The latter’s self-deprecating, deadpan remarks are a regular source of humour and his unquestioning loyalty to his wife is admirable if not wholly understandable.
He is one of a smattering of nice people in the play. Gabriel (Dónal Finn) is the gentle local lad trying to earn money for university; Cheryl (Margot Leicester) and Matthew (Geoffrey Freshwater) almost come with the house, having long taken care of the cleaning and gardening for previous owners.
The main voice of reason is Audrey’s former university friend Katherine (Helen Schlesinger), a successful novelist who is honest but with a gentler approach.
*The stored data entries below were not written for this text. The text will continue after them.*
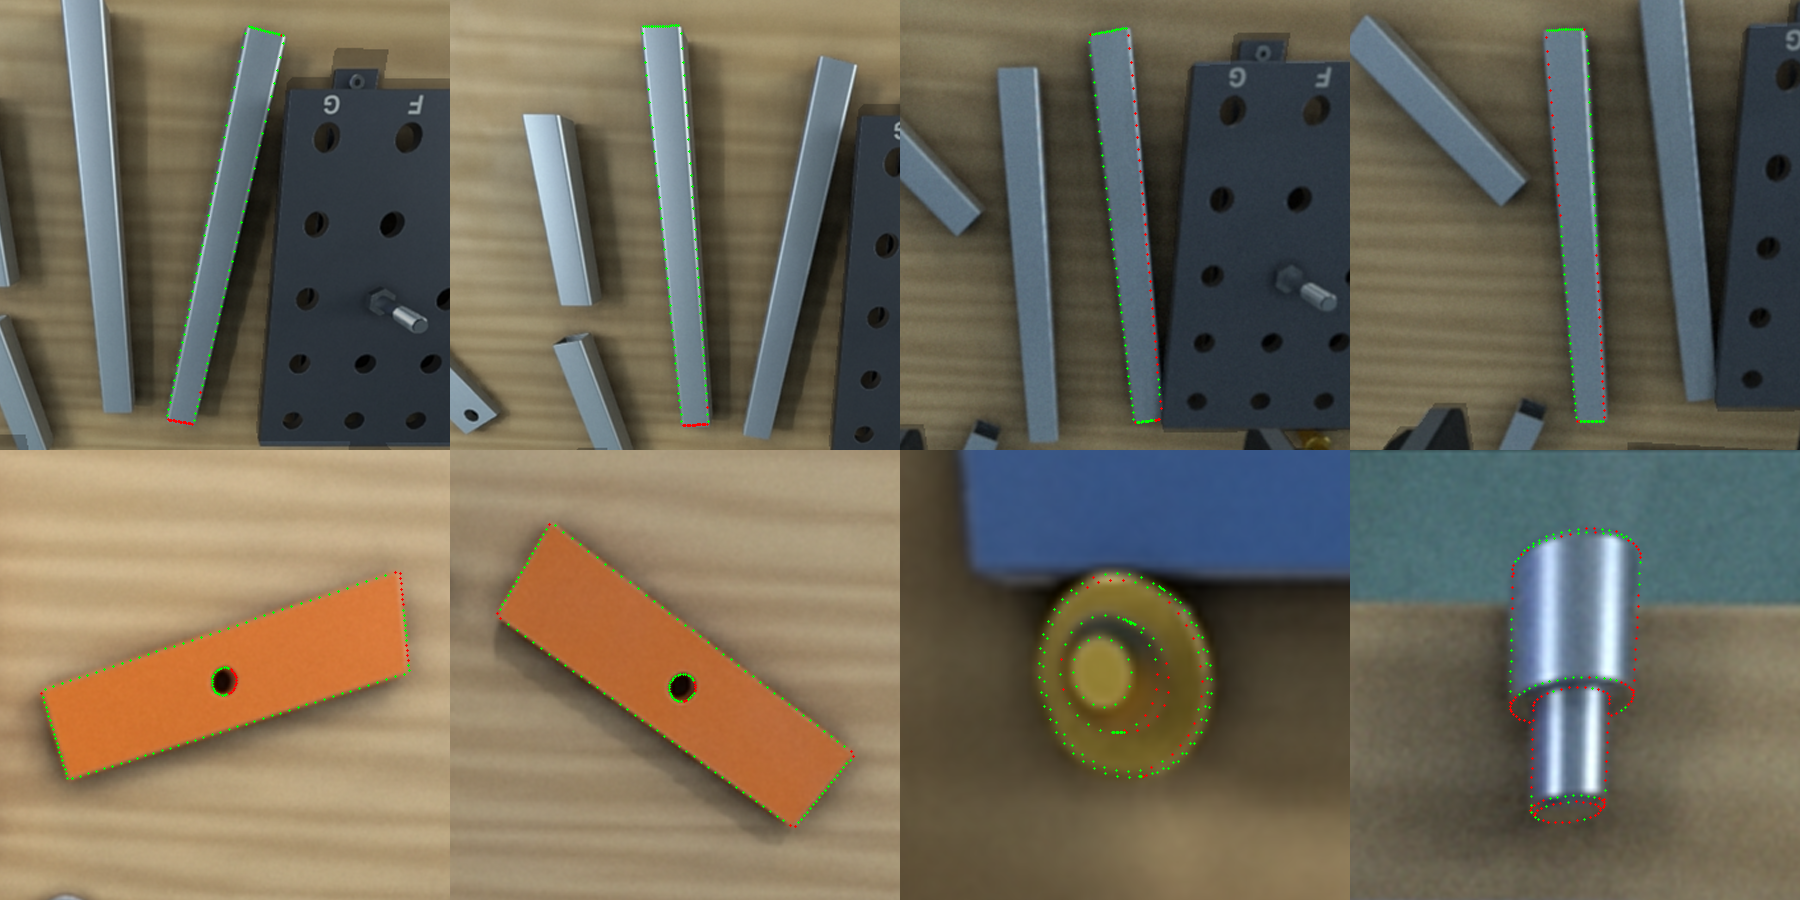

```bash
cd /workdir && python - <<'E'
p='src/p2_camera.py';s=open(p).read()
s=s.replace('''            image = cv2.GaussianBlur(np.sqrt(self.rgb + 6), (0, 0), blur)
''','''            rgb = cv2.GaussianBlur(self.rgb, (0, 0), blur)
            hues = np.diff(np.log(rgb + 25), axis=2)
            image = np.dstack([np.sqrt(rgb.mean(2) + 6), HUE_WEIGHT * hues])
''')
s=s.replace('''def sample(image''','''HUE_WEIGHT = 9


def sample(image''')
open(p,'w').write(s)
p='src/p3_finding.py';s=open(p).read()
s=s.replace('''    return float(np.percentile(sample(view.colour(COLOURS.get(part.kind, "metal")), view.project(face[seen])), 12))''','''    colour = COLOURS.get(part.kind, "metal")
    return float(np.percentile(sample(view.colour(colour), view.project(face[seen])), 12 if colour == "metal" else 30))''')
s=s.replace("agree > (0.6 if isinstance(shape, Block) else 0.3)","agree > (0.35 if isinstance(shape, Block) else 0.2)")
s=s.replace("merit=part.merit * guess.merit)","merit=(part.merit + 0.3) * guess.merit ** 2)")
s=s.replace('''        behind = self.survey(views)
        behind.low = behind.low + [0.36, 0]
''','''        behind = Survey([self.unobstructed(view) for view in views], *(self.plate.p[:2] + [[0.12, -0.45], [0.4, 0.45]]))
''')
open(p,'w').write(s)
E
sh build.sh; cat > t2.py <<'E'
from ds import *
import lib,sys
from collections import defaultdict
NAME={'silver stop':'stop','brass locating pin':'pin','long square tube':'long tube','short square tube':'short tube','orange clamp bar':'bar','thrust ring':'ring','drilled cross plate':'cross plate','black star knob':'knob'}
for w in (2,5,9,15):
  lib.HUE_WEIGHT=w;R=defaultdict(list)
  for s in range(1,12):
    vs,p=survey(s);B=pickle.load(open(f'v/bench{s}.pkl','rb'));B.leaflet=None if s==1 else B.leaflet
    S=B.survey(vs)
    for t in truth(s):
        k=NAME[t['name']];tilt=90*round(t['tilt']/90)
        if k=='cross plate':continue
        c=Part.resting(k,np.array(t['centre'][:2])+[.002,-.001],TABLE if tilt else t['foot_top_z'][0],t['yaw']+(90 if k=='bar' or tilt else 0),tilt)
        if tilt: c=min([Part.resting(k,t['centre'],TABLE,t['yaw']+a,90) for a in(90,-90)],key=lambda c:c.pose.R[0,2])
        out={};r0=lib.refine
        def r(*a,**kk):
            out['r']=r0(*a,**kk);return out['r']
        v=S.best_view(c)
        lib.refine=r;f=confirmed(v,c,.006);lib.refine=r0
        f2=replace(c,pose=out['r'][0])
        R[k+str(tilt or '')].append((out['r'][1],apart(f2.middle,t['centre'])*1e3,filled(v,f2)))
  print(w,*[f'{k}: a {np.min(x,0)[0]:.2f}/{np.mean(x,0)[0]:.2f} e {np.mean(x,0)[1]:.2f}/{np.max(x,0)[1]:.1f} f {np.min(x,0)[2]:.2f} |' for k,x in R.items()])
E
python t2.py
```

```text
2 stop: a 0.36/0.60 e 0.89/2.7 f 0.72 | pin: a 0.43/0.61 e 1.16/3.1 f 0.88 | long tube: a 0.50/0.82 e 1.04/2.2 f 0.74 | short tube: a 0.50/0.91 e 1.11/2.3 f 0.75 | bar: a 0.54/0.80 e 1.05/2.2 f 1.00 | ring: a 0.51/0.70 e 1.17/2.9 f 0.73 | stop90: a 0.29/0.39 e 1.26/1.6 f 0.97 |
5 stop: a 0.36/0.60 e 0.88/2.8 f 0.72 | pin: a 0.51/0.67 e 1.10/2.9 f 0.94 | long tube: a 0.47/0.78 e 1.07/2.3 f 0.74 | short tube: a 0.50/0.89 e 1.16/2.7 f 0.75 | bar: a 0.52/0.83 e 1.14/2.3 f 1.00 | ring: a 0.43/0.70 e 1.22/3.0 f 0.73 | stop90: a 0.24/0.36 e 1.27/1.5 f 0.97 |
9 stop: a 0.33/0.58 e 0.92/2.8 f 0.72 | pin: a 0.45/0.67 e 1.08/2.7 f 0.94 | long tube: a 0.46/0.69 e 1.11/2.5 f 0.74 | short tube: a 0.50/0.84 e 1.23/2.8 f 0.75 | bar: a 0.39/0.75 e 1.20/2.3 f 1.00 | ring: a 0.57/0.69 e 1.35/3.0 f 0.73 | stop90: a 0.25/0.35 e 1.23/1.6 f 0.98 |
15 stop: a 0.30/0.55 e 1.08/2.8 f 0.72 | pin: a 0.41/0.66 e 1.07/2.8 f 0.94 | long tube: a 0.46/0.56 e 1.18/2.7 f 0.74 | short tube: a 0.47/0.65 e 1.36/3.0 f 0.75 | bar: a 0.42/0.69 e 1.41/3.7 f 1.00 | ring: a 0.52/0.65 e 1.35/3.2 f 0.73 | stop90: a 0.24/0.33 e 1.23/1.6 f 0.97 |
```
A thorn in Audrey’s side (aside from Cheryl’s slow pace of work) is Anna (Angel Coulby) her late son’s grieving girlfriend whom she doesn’t understand or particularly want around.
While each of the main characters has a solid arc it is Anna who is the most difficult character to fathom. Her emotions and behaviour are distinct to the point of disturbing but there isn’t enough ‘back story’ to properly explain or understand it.
It is the only weak spot in an otherwise meaty, emotional and funny play with a superb Victoria Hamilton drawing out the complexity of Audrey, even if you don’t feel sorry for her.
I’m giving Albion ⭐️⭐️⭐️⭐️.
The play is 3 hours and 5 minutes with one interval and is at the Almeida Theatre until 29 February.